I Believe In Love
I Believe in Love
“Churches and dictators, politics and papers,
Everything crumbles, sooner or later,
But love.
I believe in love.”–Elton John, Believe
A week before Christmas, 2023, and six months before my diagnosis, I began researching something I’d read about the previous summer. I’m not sure what prompted me to look it up that Saturday; probably, it was just boredom. My wife was gone to brunch, and it was a cozy weekend morning.
I’ve always had a complicated relationship with religion. Throughout my adult life, I’ve read extensively on many faith traditions, old and new, and always found them both fascinating and (nearly always) troubling in one way or another. Most of them–especially these days–want you to subscribe to the notion that they are the “one truth”. Some take this as far as suggesting that anyone who does not believe the same is inherently evil or will be subject to eternal torture in the next life. Christianity, especially the flavors practiced in America, is particularly heavy-handed about such things. Even as a child, I struggled, then rejected, that idea. Most people are born into the faith of their family; a comparatively small number convert; a larger number, at least in the United States, end up either accepting or drifting away from their family’s faith if it doesn’t set well with them.

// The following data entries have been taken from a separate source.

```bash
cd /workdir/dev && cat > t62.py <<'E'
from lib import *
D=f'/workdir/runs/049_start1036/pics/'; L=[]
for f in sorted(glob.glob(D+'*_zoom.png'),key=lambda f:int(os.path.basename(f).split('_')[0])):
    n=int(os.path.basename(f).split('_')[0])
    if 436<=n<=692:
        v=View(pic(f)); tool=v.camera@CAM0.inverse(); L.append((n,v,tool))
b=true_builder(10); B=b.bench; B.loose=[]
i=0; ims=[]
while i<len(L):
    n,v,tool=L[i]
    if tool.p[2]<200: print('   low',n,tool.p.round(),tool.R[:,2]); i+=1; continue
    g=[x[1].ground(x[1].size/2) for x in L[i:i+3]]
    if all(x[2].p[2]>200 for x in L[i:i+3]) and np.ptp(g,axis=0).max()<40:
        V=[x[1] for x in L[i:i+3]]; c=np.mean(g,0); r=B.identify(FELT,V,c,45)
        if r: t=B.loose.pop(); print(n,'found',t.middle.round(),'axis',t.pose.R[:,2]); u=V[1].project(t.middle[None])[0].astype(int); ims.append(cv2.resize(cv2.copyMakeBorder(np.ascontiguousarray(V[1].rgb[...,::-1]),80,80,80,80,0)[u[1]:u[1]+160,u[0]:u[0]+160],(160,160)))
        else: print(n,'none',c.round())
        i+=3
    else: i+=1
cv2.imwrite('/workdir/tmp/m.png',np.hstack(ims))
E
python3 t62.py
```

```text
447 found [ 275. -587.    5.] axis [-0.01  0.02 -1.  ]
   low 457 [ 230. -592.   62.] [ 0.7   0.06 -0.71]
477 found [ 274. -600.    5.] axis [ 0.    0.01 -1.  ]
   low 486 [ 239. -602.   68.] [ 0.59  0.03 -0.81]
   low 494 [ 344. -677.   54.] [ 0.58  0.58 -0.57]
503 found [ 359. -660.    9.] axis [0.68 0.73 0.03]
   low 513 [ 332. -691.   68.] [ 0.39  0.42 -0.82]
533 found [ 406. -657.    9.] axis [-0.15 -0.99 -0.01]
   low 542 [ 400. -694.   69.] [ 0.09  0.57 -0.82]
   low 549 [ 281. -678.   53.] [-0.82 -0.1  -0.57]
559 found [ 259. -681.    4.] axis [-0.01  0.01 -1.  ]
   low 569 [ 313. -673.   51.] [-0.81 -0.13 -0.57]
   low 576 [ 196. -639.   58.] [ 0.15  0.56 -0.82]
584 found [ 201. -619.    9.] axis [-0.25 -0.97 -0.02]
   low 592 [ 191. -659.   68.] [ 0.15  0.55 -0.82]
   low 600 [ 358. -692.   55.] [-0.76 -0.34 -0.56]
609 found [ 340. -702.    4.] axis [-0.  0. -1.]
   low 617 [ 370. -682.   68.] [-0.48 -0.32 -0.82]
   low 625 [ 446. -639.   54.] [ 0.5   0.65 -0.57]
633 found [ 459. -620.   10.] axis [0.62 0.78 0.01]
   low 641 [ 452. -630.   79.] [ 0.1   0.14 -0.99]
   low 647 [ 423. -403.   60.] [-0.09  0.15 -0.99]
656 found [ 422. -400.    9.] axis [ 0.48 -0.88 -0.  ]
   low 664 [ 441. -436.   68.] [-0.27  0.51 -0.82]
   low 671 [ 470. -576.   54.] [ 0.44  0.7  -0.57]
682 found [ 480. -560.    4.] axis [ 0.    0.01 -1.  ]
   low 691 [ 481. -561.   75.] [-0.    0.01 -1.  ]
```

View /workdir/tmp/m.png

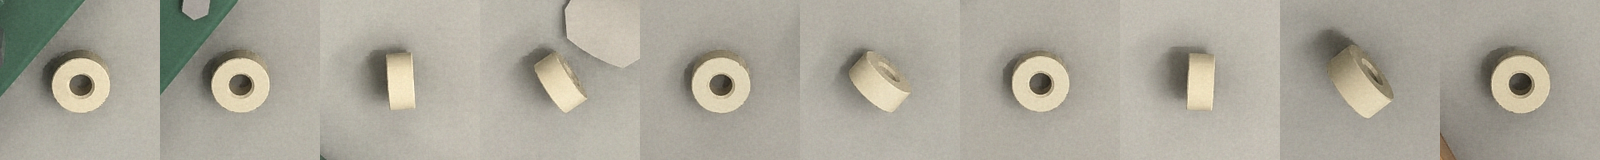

Since my late teens or early twenties, I’ve basically believed that it matters less which doctrine you follow than what you do with and make of your life while you’re here. If there is a higher power that is as loving and just as the world’s religions generally want us to believe, then that is what will matter. If there is not, then you have made the most of your brief time here by making the world a better place.
But there was no name for what I thought or believed or practiced. I just went on reading about Judaism, about ancient Egyptian gods and goddesses, Celtic mythology, or the Gnostic Gospels (among countless others), taking what felt right from them, and doing my best to be a kind and good human. (These themes and related research have frequently made it into my novels and short stories.)
So it was with curiosity, but no real expectations, that I started reading about Unitarian Universalism—a faith tradition that had its roots in Christianity, but which had, in the intervening centuries, far outgrown them. It is a faith based on shared values and human decency. It does not preclude you from believing in other faiths while practicing it at the same time. It expounds the virtues of “deeds over creeds” and teaches that our actions in this life matter. It takes wisdom from many sources, including from the major world religions, humanism, reason, science, and history. It says that we are all part of an interconnected web of life on Earth, and that we should respect that life. It embraces diversity, including members of many ethnic and religious backgrounds, as well as those from the LGBTQ+ community. Most of all, it teaches love and tolerance. “Love at the center,” is the expression of its core values.
In short, it was a group of people with a faith tradition that nurtured and valued the life I was already trying to live, but in a better, more explicit way. It gave words to the things I felt but had either been unable or afraid to articulate. These were, it seemed, my people.
Locally, there was a fairly large congregation of Unitarian Universalists, I discovered. Over the next two and a half months, my wife and I watched their services online, and I continued to research and learn more about the UU faith and its history. It spoke to me as no other faith had. It didn’t tell me what to believe or what to think; it was open to a diversity of thought unlike any other tradition. Its focus on common values of decency, charity, the welfare of our fellow humans and the planet, were all the kinds of things that inspired me. And the UUs did not hide or excuse the times in their history where they had fallen short. On the contrary, they took lessons from those failures, vowing to remember and not to repeat them. Yes, these were indeed my people.
As my wife and I endured the loss of our beloved dog, Monkey, coped with my initial hospitalization, and then faced the reality of my MDS diagnosis, we also increasingly became more interested in Unitarian Universalism. We started attending services in person in March of 2024, and in May, just a little less than two weeks before my diagnosis, we officially became members.
Through our local congregation, we have met some of the most amazing people it’s been my privilege to know in my life, and some of them have become among our dearest of friends. Over the last two years it has provided comfort and solace during trying times, both for us personally and as we struggle against an increasingly fascist government here in the US which rejects the values we hold dear. (Not to mention its disdain for those of us with disabilities or its determination to destroy the healthcare and medical science that I desperately need.)
Whether it was a higher power, the universe, dumb luck, or just coincidence, we found Unitarian Universalism just at the moment when we would need it most. For that, I am eternally grateful.
Whatever you believe, believe in love–and keep it at the center of your life.